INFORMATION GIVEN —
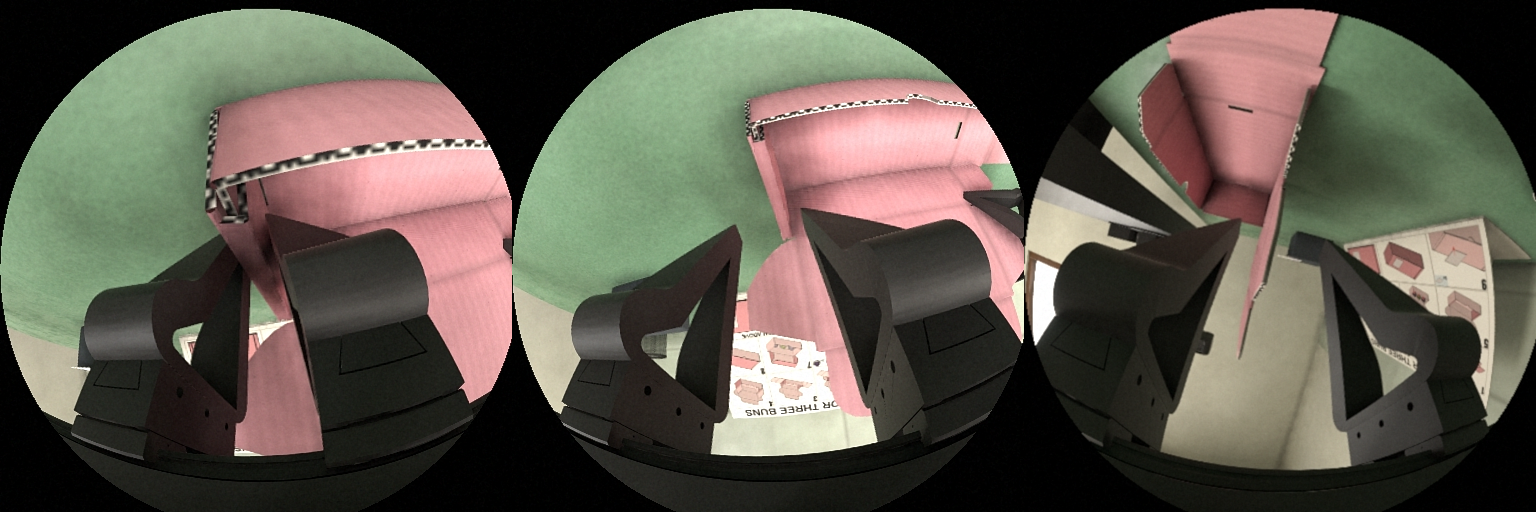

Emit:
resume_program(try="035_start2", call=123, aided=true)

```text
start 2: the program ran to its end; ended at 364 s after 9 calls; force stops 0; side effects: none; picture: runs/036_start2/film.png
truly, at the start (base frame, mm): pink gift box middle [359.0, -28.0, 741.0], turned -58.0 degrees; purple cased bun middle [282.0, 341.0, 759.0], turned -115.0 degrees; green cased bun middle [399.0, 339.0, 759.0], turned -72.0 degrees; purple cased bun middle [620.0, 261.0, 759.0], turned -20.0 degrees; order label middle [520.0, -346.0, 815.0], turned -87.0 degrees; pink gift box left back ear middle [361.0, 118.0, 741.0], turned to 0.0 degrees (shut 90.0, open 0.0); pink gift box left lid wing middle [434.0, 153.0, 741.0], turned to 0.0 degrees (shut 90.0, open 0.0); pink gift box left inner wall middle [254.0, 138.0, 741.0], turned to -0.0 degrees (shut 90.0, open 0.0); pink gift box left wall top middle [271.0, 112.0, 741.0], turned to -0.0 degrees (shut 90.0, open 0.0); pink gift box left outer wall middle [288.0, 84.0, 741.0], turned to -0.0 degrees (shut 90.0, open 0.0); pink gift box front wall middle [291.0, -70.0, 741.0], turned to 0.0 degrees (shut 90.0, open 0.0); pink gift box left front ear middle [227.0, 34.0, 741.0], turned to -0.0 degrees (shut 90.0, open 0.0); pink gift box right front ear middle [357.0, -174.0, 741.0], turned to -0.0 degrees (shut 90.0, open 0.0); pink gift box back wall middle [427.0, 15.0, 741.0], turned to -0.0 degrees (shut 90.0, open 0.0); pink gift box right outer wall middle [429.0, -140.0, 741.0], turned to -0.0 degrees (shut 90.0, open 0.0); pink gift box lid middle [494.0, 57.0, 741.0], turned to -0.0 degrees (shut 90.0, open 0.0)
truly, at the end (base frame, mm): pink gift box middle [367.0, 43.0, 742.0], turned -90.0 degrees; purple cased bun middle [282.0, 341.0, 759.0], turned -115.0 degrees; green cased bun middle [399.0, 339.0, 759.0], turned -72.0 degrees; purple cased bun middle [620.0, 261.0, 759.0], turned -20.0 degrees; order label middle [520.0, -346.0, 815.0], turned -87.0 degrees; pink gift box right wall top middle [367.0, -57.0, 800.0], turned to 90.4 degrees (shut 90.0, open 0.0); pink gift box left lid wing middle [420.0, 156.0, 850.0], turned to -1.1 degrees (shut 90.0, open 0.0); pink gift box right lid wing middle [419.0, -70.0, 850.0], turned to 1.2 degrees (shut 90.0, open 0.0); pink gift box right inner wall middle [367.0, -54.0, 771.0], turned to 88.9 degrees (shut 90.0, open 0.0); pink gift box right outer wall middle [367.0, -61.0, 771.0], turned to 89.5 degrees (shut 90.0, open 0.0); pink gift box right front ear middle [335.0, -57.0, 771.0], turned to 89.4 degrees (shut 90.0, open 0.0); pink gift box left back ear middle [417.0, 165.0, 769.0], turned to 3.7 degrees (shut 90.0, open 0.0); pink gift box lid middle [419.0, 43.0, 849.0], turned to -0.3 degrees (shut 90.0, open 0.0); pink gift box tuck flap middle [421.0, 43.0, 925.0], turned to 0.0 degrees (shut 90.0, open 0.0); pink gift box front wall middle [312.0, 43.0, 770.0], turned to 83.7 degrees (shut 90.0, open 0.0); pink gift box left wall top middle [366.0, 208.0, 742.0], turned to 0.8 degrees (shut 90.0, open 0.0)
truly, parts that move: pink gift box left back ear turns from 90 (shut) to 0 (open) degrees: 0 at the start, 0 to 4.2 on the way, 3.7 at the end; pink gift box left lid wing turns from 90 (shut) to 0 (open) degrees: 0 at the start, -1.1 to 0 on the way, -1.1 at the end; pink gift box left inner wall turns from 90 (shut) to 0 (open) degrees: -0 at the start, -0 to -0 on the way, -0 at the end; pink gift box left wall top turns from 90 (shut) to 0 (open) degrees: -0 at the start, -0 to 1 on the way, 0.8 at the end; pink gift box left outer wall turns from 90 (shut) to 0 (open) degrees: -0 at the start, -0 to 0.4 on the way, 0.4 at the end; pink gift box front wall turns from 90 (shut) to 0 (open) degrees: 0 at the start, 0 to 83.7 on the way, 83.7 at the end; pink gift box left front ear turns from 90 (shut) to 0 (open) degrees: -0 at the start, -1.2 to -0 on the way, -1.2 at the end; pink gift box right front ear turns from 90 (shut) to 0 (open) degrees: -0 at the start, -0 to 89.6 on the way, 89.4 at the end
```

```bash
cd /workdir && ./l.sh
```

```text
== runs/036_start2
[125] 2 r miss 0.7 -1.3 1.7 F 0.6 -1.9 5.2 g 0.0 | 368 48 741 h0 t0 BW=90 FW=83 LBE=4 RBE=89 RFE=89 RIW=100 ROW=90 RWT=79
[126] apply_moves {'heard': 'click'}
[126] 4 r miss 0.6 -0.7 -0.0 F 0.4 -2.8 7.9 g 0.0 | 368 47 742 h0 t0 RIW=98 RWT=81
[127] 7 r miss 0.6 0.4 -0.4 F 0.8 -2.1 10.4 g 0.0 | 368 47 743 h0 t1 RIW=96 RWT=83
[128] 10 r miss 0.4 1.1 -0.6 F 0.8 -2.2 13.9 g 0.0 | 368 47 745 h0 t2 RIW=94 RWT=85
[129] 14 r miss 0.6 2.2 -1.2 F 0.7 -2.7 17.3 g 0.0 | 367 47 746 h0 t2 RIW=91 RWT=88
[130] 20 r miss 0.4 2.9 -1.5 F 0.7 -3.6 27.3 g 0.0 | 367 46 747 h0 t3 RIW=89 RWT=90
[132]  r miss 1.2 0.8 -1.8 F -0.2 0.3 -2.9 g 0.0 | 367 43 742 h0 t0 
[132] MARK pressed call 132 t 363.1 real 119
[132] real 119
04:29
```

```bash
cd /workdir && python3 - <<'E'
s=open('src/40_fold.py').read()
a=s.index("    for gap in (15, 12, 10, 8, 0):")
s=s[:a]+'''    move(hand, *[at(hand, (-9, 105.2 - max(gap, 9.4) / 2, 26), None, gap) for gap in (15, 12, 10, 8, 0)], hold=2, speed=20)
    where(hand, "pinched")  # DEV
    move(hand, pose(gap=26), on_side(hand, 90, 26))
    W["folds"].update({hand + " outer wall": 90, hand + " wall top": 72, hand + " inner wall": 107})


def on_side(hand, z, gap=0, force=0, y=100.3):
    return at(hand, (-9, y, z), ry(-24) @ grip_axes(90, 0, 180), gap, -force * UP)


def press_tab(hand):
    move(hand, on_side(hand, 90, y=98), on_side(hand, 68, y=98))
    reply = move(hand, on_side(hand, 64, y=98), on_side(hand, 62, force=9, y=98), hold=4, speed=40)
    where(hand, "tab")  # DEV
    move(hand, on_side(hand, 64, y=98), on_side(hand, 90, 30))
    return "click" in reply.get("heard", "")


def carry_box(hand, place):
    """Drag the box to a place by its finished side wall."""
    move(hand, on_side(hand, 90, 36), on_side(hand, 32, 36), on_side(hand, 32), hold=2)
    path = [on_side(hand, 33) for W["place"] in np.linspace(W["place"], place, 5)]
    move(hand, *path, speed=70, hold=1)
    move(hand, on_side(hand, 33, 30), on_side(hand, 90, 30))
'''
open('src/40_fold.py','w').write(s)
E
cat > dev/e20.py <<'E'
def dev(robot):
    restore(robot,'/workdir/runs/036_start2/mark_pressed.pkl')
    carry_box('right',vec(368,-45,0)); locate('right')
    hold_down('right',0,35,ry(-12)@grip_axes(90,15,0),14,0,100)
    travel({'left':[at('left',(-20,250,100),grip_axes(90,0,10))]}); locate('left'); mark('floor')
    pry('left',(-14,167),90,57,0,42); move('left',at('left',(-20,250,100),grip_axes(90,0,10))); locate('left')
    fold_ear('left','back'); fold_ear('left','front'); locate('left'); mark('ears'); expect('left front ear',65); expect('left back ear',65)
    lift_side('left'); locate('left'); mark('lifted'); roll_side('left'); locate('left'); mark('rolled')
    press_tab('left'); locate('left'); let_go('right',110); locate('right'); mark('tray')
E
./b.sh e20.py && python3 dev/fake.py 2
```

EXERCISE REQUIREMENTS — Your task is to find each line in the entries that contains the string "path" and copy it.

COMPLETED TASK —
    path = [on_side(hand, 33) for W["place"] in np.linspace(W["place"], place, 5)]
    move(hand, *path, speed=70, hold=1)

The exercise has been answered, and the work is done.